Franklyn put a foot on the platform to test it. She leaned her weight and bounced twice. Since the boards didn’t immediately crack, she decided it was safe.
A wooden rowing boat had been turned turtle on the grass some distance from the river, where even the yearly flooding wouldn’t dislodge it. Daniela sat down on its hull rather than go anywhere near the fishing platform.
‘Where do we make the fire?’ Daniela asked.
‘What fire?’ Franklyn asked.
‘For the … y’know.’ The word funeral still felt melodramatic. ‘To get rid of this stuff.’
‘Too wet for a bonfire,’ Franklyn said. She took a few more paces along the platform, testing its strength with her weight. ‘Anyway, not everything will burn. Better to do it this way.’ She made an expansive gesture at the water with her free hand. ‘The river carries everything away.’
Even though it’d been raining pretty consistently all summer, the river wasn’t nearly as high as it sometimes reached. During the winter, it often burst its banks. At least once a year the bridge to Hackett would be closed because it wasn’t safe to cross when the water was at its highest. Daniela and her sisters had a healthy regard for the river, drummed into them by their mother.

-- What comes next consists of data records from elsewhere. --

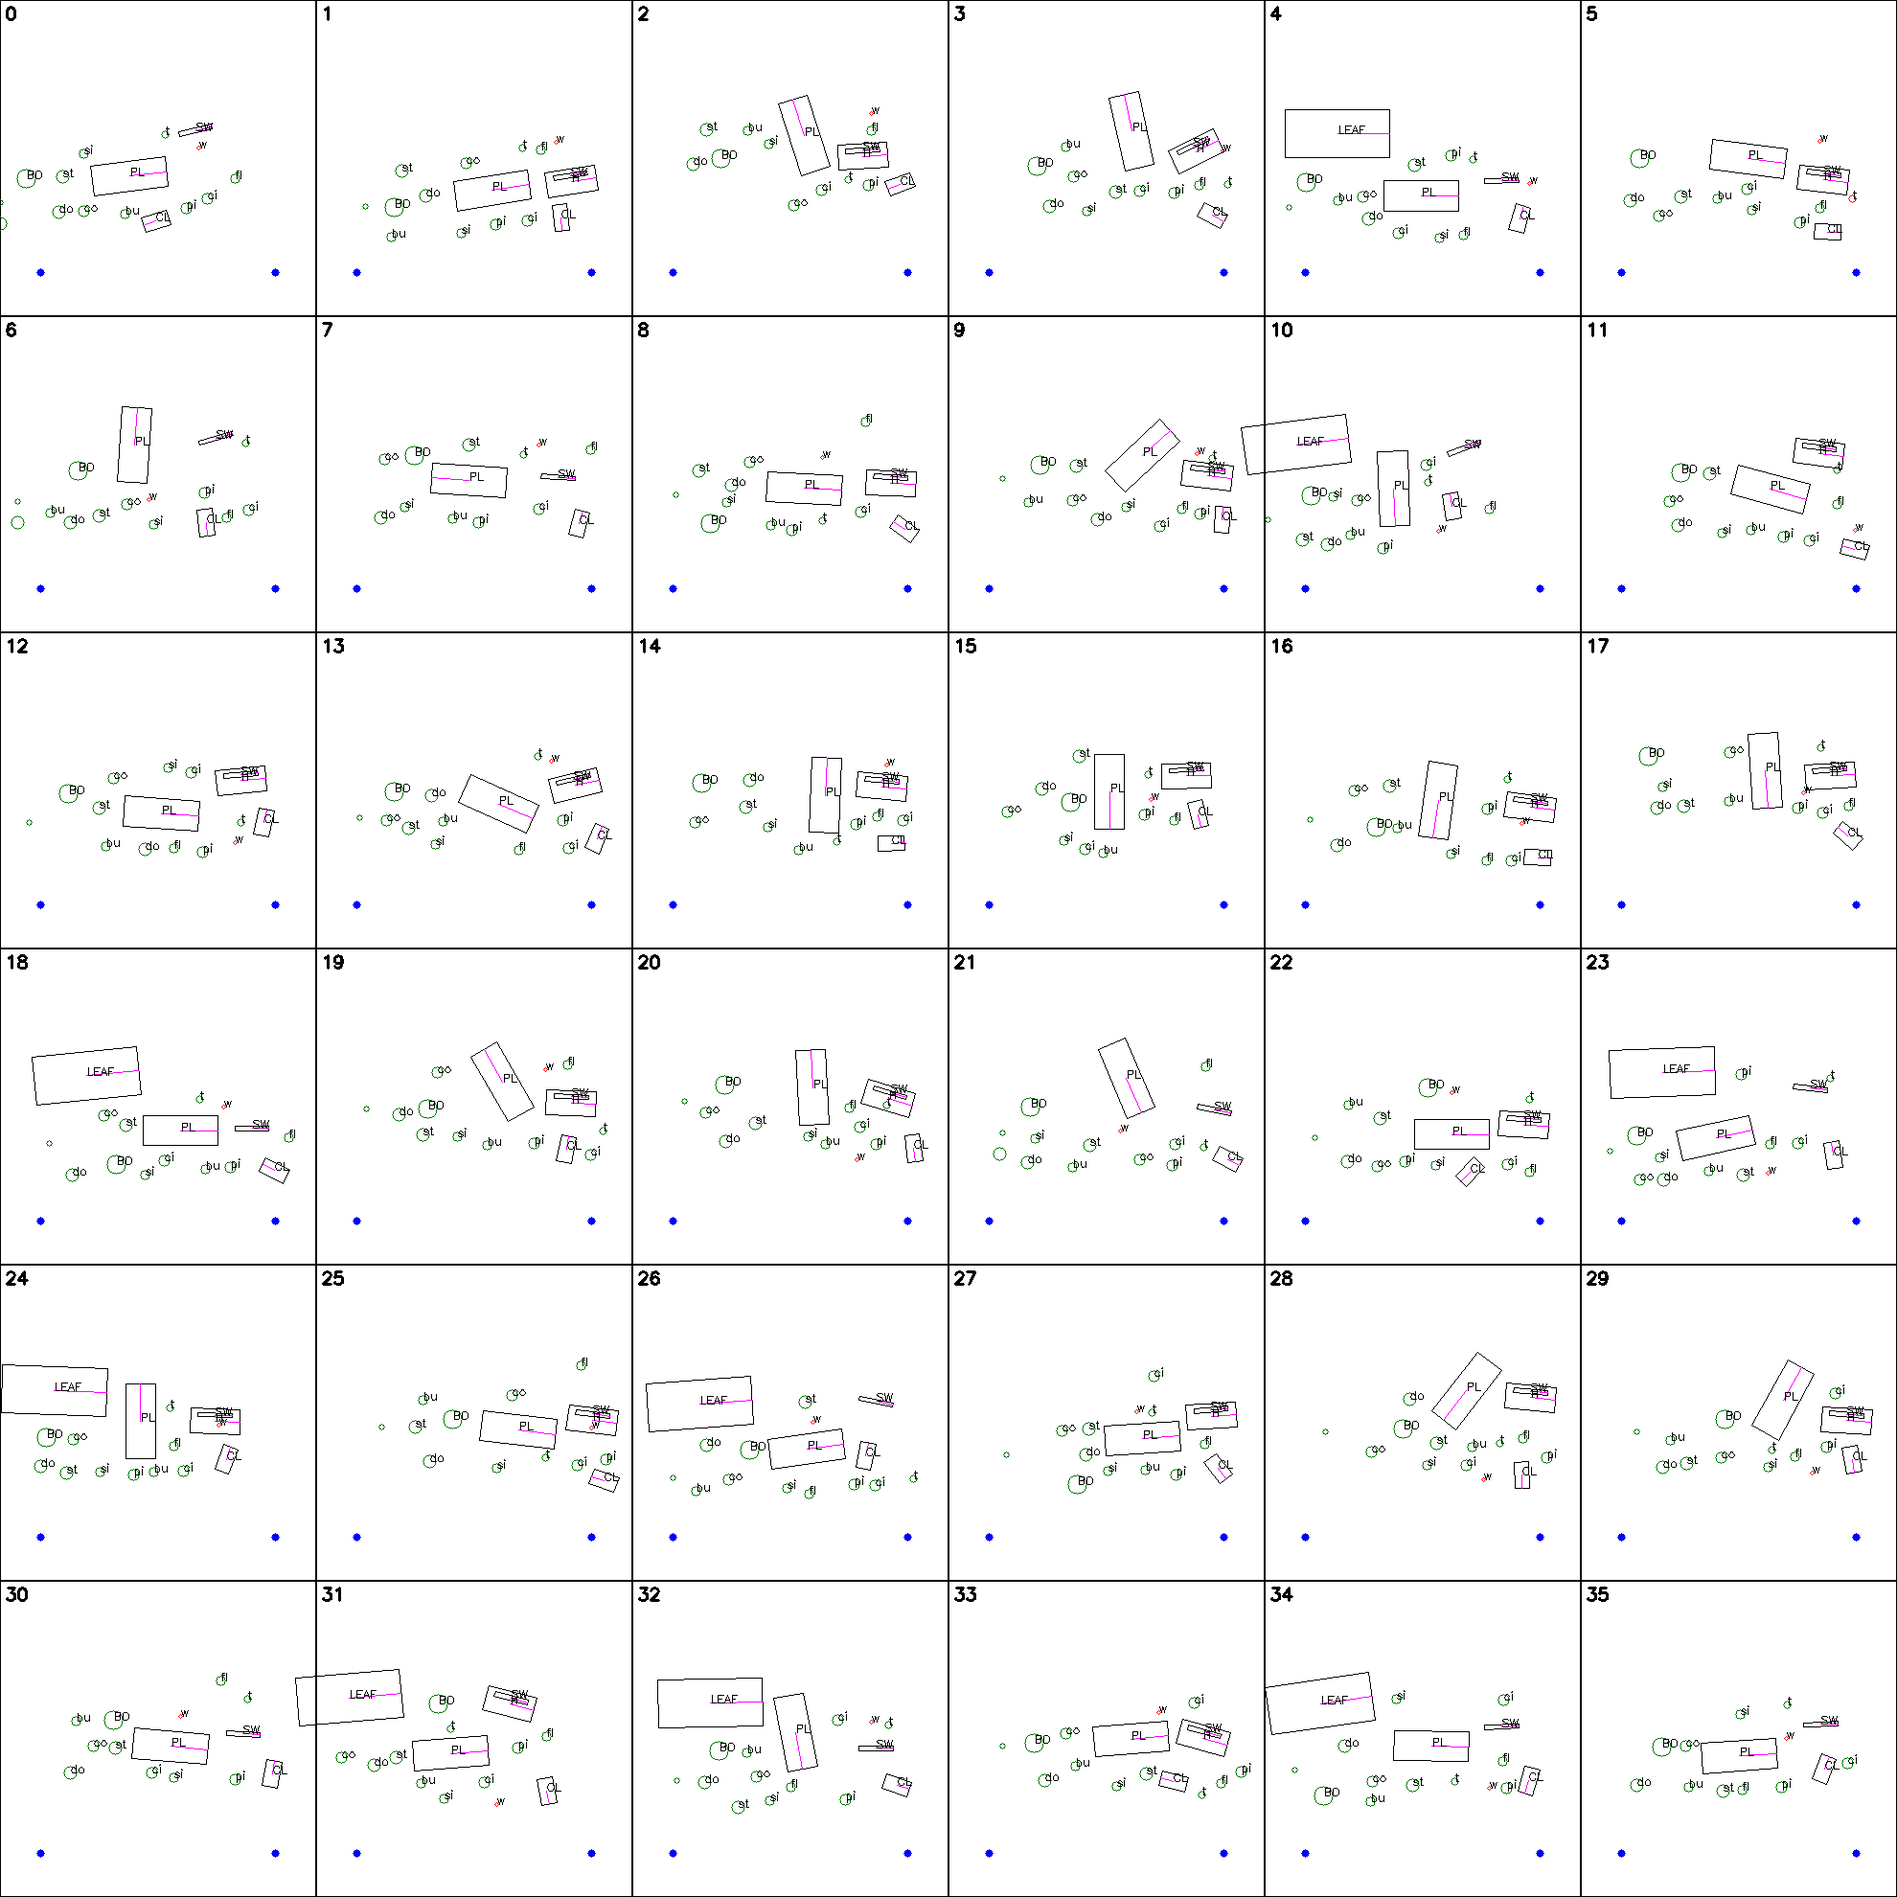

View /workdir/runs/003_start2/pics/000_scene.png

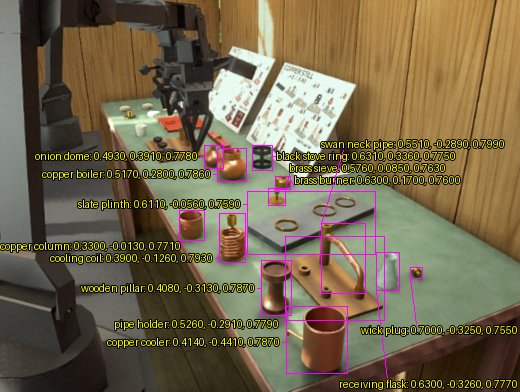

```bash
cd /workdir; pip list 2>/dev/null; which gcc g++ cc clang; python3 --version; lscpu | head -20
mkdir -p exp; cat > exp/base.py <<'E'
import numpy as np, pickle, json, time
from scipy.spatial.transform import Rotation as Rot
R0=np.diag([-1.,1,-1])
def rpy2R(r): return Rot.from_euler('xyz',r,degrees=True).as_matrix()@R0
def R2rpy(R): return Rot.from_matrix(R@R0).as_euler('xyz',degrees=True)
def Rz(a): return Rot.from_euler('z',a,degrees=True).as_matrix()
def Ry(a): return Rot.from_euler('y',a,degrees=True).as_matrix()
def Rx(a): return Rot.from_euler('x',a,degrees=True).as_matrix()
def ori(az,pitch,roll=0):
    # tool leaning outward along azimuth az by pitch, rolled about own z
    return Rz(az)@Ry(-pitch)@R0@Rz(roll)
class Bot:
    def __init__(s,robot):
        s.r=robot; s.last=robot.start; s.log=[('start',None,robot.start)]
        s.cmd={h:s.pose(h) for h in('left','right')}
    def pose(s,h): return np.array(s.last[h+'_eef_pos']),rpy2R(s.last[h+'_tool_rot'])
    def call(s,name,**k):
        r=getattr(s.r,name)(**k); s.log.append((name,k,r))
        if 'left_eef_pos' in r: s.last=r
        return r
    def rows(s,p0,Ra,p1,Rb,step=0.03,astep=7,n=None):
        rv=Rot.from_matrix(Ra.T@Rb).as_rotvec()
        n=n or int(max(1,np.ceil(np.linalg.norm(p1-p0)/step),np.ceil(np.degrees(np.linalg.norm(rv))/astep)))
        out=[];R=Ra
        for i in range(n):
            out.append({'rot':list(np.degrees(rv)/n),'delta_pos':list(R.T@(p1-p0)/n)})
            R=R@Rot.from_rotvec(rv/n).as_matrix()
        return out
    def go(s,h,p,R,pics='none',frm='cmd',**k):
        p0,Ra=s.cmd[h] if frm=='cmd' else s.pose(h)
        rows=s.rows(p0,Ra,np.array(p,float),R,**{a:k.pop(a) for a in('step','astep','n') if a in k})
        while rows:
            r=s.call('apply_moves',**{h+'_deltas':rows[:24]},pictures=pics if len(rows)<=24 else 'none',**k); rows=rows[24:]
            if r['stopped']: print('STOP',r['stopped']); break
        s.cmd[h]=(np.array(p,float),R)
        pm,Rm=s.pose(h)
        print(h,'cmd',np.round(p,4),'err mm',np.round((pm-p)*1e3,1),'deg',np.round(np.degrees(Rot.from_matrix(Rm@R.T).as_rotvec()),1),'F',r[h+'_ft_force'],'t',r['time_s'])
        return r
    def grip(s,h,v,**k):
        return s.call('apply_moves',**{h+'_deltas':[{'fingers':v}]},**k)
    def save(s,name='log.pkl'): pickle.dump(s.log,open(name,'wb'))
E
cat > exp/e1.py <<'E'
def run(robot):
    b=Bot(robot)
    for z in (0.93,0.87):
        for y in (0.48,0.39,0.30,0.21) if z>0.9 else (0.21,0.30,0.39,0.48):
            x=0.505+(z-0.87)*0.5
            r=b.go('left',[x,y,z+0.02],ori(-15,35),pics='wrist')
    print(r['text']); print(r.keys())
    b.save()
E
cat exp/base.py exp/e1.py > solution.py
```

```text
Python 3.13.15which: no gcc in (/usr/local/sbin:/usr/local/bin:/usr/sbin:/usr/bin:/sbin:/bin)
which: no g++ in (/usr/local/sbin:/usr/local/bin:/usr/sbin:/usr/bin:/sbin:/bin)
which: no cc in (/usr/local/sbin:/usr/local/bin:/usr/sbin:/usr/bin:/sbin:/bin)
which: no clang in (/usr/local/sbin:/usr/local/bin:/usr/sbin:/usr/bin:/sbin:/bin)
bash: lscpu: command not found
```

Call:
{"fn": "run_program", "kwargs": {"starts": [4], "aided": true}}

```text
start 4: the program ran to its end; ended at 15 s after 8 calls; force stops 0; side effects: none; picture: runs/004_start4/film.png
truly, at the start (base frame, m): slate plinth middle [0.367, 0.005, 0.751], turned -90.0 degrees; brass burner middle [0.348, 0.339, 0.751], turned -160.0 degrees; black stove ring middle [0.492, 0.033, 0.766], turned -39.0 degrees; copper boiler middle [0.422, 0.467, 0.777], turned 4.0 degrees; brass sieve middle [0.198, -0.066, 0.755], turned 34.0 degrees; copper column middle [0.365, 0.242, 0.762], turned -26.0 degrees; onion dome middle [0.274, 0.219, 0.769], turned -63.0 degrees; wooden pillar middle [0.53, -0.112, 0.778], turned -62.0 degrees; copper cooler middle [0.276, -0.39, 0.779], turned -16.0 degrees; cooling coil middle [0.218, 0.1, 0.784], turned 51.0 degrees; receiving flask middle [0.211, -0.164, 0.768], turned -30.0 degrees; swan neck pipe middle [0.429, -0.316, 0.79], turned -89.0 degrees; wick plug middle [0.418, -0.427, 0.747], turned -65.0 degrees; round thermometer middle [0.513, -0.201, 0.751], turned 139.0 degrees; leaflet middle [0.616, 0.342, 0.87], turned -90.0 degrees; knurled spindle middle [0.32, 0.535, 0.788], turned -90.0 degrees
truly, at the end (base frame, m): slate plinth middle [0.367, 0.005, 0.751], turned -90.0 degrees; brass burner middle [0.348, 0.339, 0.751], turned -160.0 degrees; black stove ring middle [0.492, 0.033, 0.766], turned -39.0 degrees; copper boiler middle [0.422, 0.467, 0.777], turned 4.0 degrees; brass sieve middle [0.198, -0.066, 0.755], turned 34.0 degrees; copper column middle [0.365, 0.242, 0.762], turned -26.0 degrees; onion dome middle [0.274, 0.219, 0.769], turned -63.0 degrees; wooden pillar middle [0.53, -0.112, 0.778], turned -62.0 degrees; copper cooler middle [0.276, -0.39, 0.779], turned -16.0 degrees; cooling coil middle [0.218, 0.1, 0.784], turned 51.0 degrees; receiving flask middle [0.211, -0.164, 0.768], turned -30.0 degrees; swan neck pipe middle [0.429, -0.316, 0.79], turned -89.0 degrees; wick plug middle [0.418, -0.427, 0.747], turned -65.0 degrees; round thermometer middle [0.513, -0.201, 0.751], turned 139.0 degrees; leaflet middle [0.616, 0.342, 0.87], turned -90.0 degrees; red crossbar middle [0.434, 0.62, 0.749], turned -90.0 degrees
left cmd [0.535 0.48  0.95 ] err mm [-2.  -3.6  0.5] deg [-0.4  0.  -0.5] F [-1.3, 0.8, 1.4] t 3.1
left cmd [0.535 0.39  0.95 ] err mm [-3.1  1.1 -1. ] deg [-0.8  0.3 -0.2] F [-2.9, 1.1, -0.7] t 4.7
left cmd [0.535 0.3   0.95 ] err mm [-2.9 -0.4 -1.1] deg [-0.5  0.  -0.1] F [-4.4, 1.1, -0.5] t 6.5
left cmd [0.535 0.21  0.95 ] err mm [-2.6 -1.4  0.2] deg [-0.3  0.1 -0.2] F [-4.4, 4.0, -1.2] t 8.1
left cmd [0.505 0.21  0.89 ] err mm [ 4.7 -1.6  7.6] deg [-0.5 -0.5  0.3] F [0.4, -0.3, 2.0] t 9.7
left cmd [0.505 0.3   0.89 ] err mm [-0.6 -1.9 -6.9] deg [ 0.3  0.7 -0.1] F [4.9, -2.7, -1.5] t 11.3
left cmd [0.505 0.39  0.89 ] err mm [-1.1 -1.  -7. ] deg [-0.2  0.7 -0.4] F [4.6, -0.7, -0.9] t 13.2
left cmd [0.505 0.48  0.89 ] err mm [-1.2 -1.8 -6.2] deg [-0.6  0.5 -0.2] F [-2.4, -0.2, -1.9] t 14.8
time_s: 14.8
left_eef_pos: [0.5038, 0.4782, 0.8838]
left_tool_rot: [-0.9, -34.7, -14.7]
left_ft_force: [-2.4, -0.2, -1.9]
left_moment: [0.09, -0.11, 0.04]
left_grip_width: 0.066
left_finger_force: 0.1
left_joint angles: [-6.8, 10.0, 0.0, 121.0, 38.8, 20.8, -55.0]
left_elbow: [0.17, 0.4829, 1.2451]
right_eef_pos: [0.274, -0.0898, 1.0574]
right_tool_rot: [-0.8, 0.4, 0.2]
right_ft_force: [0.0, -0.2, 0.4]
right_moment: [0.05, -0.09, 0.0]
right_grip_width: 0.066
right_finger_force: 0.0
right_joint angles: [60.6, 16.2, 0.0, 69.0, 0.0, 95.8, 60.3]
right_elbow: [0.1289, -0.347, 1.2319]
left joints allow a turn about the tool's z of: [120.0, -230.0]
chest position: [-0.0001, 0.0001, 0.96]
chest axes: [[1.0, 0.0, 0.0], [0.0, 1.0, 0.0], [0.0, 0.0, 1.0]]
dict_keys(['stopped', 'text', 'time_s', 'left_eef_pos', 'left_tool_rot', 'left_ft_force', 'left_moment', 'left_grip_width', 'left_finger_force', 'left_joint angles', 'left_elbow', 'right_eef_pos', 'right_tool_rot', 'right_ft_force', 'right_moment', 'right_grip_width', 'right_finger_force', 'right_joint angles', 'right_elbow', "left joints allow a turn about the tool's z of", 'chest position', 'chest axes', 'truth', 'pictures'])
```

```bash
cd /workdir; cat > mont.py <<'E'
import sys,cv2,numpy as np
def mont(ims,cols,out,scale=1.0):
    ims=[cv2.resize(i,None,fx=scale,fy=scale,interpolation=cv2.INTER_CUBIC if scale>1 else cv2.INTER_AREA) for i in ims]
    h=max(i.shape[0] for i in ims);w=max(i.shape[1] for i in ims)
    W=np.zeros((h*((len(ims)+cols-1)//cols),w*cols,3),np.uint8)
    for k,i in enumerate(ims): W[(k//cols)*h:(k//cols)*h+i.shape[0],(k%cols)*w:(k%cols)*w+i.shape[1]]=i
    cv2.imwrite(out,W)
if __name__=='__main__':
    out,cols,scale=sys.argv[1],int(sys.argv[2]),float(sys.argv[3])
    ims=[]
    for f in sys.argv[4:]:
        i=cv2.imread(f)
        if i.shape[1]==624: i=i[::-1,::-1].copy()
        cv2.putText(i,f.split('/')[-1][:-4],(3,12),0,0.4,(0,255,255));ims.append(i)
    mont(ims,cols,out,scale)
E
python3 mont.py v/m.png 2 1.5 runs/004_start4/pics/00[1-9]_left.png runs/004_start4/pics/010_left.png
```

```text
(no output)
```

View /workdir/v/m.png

Not that it was obvious from the way Franklyn was acting. She reached the end of the platform and leaned out over the water. She peered down as if she could see anything at all in the muddy depths.
‘Be careful,’ Auryn called. She’d stayed well back from the water, about equidistance between the river and the shadowy trees. She looked uncomfortable. Her hands were scrunched in the pockets of her blue waterproof coat. Drizzle beaded her blonde hair.
‘It’s fine,’ Franklyn said. ‘Come on out here.’
Auryn shook her head. Daniela didn’t particularly want to stand on the rickety platform either, but she wanted to prove she was braver than her younger sister. After all, Franklyn wasn’t scared.
As she stepped onto the boards, the platform groaned, and Daniela froze. But it was just the swollen boards acknowledging her presence. Like Franklyn said, the structure was solid. Daniela swallowed the nagging voice that said otherwise.
She glanced at Franklyn, hoping for encouragement or acknowledgement, but Franklyn had already turned back to the water. She’d set down the box. In her hand was a slim bundle of letters, secured with an elastic band. As Daniela watched, Franklyn took the elastic band off, slipped it around her wrist, and started flicking through the envelopes. She selected one and tore it into quarters, then eighths. Then she flung the handful of paper across the water. The white flakes settled onto the surface, turned dark, and were swept away.
‘Where’d those letters come from?’ Daniela asked. She was certain they hadn’t been in the garage among their mother’s other possessions.
‘Found them.’
‘Found them where?’
Franklyn didn’t answer. She tore up another envelope and scattered the pieces.
Who are they addressed to? Daniela didn’t ask aloud, because she was afraid of the answer. Instead she watched Franklyn methodically tear up each one and consign it to the river.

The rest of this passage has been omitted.